Cass. 3e civ. 21 novembre 2019 n° 16-23.509
L’architecte, « même chargé d’une mission réduite », ne doit pas seulement « réunir les éléments destinés à l’obtention d’un permis de construire de façon purement théorique et sans se préoccuper de façon concrète de l’adéquation de son avant-projet par rapport au site » sur lequel doit s’élever la construction projetée.
En l'espèce, une société civile immobilière (SCI) fait construire un garage sur un terrain dont elle a elle-même préalablement réalisé le remblai.
Afin de mener à bien les travaux de construction du garage, elle missionne : un architecte chargé de faire la demande de permis de construire, un bureau d’études chargé de réaliser une étude de fondations, un maître d’œuvre chargé d’assurer le suivi des travaux, une société chargée de réaliser les travaux de fondations et deux autres sociétés chargées de réaliser les longrines et le dallage.
Se plaignant d’un soulèvement du sol et de fissures sur le dallage, la SCI - après expertise (qui a révélé une mauvaise qualité du remblai),- assigne les intervenants à la construction, en ce compris l’architecte, en réparation de désordres.

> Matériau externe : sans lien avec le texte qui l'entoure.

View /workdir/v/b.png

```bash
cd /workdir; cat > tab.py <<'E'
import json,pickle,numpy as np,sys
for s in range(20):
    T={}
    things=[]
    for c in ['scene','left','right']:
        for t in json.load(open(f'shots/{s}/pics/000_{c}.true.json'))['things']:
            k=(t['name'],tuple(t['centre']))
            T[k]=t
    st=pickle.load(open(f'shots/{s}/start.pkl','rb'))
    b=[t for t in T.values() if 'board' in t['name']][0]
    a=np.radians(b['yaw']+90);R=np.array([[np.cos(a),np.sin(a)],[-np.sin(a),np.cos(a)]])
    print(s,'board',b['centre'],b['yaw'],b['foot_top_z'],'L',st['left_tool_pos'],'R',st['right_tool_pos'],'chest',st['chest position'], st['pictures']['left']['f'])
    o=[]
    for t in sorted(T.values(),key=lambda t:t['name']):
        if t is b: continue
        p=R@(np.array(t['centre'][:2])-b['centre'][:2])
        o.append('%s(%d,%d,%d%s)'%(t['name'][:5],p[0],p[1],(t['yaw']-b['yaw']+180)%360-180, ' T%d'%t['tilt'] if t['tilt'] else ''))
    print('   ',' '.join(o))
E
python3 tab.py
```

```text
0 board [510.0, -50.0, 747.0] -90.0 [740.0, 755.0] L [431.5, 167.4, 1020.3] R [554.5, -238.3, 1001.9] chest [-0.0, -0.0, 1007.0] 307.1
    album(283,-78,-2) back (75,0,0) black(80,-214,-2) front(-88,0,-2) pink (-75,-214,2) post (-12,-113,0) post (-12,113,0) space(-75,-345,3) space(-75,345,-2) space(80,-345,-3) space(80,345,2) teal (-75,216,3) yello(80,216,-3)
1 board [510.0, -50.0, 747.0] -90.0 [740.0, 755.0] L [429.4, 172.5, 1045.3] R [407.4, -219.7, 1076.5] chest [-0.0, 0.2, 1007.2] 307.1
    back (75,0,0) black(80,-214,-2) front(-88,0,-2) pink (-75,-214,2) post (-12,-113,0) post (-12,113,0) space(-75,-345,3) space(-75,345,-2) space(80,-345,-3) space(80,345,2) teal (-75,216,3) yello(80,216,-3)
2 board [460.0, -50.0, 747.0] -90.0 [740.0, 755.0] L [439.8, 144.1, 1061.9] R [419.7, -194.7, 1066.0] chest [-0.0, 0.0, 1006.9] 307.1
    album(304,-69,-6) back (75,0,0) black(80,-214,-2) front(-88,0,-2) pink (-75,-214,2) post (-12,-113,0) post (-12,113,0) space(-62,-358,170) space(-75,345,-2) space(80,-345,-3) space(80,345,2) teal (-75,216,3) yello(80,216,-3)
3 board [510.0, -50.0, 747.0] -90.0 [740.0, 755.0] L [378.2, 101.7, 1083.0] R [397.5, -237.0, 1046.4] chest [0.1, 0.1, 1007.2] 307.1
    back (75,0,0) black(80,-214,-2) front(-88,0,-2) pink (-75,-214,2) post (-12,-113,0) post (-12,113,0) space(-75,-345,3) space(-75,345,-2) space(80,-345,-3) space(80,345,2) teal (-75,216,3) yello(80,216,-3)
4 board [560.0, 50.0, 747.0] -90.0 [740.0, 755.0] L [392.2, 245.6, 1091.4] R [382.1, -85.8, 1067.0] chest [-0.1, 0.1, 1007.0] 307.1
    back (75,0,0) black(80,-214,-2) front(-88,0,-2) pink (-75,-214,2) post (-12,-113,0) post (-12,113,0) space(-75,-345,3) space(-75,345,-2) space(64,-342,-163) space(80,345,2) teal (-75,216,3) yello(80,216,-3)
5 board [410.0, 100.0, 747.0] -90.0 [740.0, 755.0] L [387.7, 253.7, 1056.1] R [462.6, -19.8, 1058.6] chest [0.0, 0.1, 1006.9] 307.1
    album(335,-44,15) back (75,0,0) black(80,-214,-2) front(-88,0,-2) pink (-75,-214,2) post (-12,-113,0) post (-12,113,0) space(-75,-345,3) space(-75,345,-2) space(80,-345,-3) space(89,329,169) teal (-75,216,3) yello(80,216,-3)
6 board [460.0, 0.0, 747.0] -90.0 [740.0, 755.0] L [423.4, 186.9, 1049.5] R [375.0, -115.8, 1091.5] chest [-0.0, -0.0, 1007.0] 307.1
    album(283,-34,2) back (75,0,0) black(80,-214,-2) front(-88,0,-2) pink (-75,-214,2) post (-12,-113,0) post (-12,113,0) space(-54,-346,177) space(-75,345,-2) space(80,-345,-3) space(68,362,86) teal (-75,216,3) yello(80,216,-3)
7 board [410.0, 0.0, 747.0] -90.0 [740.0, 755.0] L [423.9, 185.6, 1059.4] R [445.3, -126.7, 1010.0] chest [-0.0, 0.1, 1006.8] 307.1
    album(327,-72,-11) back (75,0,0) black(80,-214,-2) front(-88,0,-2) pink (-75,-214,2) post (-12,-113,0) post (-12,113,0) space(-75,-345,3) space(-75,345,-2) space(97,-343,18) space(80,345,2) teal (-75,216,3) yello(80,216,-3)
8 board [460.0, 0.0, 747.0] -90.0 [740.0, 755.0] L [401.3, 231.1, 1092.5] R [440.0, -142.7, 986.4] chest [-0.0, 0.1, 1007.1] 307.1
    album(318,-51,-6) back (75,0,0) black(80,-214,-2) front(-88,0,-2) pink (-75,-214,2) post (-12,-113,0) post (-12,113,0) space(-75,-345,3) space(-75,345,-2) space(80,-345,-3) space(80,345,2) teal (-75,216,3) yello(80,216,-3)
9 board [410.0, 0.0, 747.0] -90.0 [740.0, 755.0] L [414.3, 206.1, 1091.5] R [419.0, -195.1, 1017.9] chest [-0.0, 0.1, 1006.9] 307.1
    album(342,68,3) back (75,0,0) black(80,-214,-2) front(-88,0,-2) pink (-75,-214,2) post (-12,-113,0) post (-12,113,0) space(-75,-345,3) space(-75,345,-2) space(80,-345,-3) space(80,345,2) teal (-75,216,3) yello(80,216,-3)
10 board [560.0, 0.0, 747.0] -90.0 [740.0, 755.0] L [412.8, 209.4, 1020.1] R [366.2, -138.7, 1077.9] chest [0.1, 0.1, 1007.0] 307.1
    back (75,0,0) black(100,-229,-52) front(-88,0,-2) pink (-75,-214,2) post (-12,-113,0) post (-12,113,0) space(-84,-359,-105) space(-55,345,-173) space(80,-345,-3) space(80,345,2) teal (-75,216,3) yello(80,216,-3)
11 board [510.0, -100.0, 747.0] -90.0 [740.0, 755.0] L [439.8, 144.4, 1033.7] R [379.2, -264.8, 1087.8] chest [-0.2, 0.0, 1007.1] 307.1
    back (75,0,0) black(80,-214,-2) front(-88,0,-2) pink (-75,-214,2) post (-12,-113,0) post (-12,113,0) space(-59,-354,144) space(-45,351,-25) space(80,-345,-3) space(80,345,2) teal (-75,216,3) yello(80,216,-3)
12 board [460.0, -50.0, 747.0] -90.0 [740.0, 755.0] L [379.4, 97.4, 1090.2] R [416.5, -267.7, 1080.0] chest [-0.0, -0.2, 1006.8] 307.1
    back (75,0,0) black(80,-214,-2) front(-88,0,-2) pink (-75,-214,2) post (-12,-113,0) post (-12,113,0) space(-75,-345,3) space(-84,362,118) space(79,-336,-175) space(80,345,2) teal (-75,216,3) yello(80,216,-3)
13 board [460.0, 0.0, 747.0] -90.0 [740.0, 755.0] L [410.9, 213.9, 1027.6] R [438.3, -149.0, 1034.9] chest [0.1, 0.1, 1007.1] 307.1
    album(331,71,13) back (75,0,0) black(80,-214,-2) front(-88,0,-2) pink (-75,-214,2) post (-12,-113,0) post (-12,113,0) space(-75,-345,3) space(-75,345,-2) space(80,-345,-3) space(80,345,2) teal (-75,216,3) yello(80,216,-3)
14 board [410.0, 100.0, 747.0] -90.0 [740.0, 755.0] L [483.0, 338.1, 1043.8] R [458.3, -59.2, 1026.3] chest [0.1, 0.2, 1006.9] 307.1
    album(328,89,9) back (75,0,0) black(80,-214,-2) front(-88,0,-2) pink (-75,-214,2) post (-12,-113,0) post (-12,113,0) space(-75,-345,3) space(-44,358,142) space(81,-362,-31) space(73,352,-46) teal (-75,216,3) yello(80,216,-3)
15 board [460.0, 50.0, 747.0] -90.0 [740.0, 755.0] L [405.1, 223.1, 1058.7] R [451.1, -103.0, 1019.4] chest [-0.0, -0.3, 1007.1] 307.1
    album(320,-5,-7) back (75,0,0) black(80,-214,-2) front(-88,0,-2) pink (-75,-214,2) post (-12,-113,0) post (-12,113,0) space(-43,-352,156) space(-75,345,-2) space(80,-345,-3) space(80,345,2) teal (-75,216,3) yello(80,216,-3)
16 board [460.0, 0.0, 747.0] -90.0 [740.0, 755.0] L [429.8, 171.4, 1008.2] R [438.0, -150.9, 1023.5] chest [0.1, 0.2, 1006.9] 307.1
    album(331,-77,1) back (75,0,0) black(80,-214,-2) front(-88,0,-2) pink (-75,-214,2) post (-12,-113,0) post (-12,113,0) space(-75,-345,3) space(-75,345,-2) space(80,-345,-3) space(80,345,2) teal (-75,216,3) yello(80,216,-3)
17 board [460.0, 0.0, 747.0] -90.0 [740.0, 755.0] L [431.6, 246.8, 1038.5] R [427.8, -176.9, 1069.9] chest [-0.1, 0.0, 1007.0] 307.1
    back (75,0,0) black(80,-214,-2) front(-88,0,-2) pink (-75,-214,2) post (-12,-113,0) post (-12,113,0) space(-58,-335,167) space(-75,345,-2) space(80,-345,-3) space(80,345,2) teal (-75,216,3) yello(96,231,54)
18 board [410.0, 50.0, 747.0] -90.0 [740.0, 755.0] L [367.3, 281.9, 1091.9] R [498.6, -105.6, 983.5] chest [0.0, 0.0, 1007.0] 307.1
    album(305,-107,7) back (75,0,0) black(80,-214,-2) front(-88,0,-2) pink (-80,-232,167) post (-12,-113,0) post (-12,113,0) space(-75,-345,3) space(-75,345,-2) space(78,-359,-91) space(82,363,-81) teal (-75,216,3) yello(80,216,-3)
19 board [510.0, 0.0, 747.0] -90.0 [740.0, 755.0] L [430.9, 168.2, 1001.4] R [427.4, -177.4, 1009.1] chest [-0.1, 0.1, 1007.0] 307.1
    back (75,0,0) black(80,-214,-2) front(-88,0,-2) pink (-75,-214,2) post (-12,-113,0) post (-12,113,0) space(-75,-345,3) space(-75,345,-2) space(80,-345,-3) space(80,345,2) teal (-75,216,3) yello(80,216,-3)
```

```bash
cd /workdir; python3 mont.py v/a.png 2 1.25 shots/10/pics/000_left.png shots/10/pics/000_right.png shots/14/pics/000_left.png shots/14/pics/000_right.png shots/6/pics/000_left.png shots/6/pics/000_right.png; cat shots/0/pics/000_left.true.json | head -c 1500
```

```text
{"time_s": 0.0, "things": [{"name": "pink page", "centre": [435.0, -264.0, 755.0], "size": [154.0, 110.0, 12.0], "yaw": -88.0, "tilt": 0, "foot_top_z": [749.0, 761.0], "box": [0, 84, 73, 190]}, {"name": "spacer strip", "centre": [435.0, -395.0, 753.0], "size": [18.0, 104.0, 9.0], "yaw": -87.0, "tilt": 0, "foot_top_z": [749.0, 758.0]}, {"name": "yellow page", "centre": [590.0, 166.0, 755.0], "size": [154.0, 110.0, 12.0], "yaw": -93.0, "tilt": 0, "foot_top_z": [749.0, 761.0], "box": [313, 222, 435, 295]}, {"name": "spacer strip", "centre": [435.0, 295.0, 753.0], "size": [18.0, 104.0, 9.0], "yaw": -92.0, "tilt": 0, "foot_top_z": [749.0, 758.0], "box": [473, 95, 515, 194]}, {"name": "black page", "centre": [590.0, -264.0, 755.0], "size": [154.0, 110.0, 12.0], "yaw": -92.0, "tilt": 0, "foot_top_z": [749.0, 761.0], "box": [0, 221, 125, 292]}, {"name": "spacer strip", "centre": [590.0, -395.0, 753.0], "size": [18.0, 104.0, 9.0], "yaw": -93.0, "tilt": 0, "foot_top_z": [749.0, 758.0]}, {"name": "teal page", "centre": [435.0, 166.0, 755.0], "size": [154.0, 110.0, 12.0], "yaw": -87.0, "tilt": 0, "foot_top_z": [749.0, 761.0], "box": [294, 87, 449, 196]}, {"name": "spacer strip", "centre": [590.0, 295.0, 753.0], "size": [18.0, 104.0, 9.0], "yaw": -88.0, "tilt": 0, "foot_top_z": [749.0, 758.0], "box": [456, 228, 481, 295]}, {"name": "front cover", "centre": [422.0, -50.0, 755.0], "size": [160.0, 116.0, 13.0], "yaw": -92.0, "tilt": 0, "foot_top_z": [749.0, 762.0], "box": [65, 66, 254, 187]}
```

La Cour d’appel condamne in solidum les intervenants concernés à réparer les désordres sur le fondement de la responsabilité décennale (dont l’architecte à hauteur de 25 %), en réglant à la SCI la somme de 625 000 €.
L’architecte forme un pourvoi à l’encontre de l’arrêt d’appel, faisant valoir qu’en principe, l’architecte ne peut être responsable que dans les limites de la mission qui lui a été confiée et qu’en l’espèce il avait uniquement été chargé de l’établissement du permis de construire. Ainsi, il « n’était pas tenu de réaliser des travaux de reconnaissance des sols ni d’attirer l’attention du maître d’ouvrage sur la nécessité d’en réaliser », les désordres étant, de plus, dus « à la présence d’un remblai gonflant impropre à l’usage qui en a été fait et qui a été mis en œuvre par le maître d’ouvrage ».
La Cour de cassation a rejeté le pourvoi en considérant « qu’ayant retenu, à bon droit, que M. A…, auteur du projet architectural et chargé d’établir les documents du permis de construire, devait proposer un projet réalisable, tenant compte des contraintes du sol, la cour d’appel, qui a constaté que la mauvaise qualité des remblais, mis en œuvre avant son intervention, était la cause exclusive des désordres compromettant la solidité de l’ouvrage, en a exactement déduit [...] que M.A… engageait sa responsabilité décennale ».
L’architecte, « même chargé d’une mission réduite », ne doit pas seulement « réunir les éléments destinés à l’obtention d’un permis de construire de façon purement théorique et sans se préoccuper de façon concrète de l’adéquation de son avant-projet par rapport au site » sur lequel doit s’élever la construction projetée".